Er kaufte Pfirsiche, ging nach Hause, begrüßte seine Schwägerin, die noch dicker geworden war, und servierte den Aperitif. Eigentlich hätte in diesem Augenblick seine Lieblingspfeife in seinem Mund stecken müssen.
»Viel Arbeit?«
»Nein. Ziemlich ruhig.«
Auch solche Zeiten gab es. Zwei Kollegen waren im Urlaub. Der dritte hatte morgens angerufen, um mitzuteilen, dass soeben Verwandtschaft aus der Provinz eingetroffen sei und er deshalb zwei Tage freinehmen müsse.
»Du siehst besorgt aus, Maigret«, bemerkte seine Frau beim Essen.
Er traute sich nicht zuzugeben, dass ihm das mit seiner Pfeife keine Ruhe ließ. Natürlich wollte er kein Drama daraus machen. Was sich aber schon nicht mehr verhindern ließ.
Zwei Uhr war es gewesen. Da hatte er sich an seinen Schreibtisch gesetzt, genau genommen ein paar Minuten nach zwei. Lucas war da gewesen, um mit ihm über eine Betrugsgeschichte zu reden und über Inspektor Janvier, bei dem wieder ein Kind unterwegs war.

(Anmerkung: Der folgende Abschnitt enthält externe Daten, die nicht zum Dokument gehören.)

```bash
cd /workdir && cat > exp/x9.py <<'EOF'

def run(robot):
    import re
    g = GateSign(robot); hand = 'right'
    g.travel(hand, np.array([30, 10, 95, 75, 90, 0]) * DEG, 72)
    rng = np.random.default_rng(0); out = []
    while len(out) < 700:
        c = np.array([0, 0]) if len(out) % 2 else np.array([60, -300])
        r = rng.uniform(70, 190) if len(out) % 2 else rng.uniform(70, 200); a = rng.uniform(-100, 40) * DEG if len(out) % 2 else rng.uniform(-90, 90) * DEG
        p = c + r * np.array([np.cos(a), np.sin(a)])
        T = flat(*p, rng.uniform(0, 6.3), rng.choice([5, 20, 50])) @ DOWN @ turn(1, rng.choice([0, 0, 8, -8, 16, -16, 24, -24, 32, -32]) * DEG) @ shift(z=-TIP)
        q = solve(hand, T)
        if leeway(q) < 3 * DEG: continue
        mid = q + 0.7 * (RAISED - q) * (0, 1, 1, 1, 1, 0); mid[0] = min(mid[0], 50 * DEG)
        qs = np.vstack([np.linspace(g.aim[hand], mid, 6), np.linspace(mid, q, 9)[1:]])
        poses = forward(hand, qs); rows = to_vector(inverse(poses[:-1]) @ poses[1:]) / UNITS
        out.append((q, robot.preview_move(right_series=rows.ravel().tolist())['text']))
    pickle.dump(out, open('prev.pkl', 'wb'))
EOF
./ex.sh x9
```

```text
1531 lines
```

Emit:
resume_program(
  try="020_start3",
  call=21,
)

Danach zog er in aller Ruhe seine Jacke aus, lockerte die Krawatte und verfasste einen Bericht über einen Selbstmord, den man zunächst für einen Mord gehalten hatte. Dabei hatte er seine dicke Pfeife geraucht.
Dann Gégène. Ein kleiner Zuhälter vom Montmartre, der mit dem Messer auf eines seiner Mädchen losgegangen war. Ein bisschen gepikst habe er sie, hatte er behauptet. Dem Schreibtisch näherte Gégène sich nicht. Außerdem trug er Handschellen.